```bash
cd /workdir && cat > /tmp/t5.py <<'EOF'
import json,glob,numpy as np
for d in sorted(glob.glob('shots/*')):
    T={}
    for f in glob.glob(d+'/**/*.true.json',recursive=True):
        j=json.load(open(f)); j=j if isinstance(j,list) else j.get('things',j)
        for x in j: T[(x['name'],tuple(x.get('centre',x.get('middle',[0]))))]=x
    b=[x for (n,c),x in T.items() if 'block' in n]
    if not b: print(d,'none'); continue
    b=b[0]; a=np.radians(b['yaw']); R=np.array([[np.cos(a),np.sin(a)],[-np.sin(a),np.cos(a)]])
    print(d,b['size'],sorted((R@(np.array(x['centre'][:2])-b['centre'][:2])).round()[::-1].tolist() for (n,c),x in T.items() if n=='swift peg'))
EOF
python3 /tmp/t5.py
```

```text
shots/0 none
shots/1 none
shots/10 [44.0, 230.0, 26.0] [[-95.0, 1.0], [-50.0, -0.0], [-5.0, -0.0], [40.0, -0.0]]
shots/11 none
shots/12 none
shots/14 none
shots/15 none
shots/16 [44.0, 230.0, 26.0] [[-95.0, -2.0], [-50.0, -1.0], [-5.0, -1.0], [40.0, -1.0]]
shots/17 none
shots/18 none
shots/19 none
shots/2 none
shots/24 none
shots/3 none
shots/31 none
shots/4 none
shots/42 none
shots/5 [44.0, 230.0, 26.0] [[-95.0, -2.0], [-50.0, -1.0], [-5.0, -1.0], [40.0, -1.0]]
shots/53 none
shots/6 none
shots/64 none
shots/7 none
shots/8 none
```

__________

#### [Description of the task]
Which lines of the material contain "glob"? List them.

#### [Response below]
import json,glob,numpy as np
for d in sorted(glob.glob('shots/*')):
    for f in glob.glob(d+'/**/*.true.json',recursive=True):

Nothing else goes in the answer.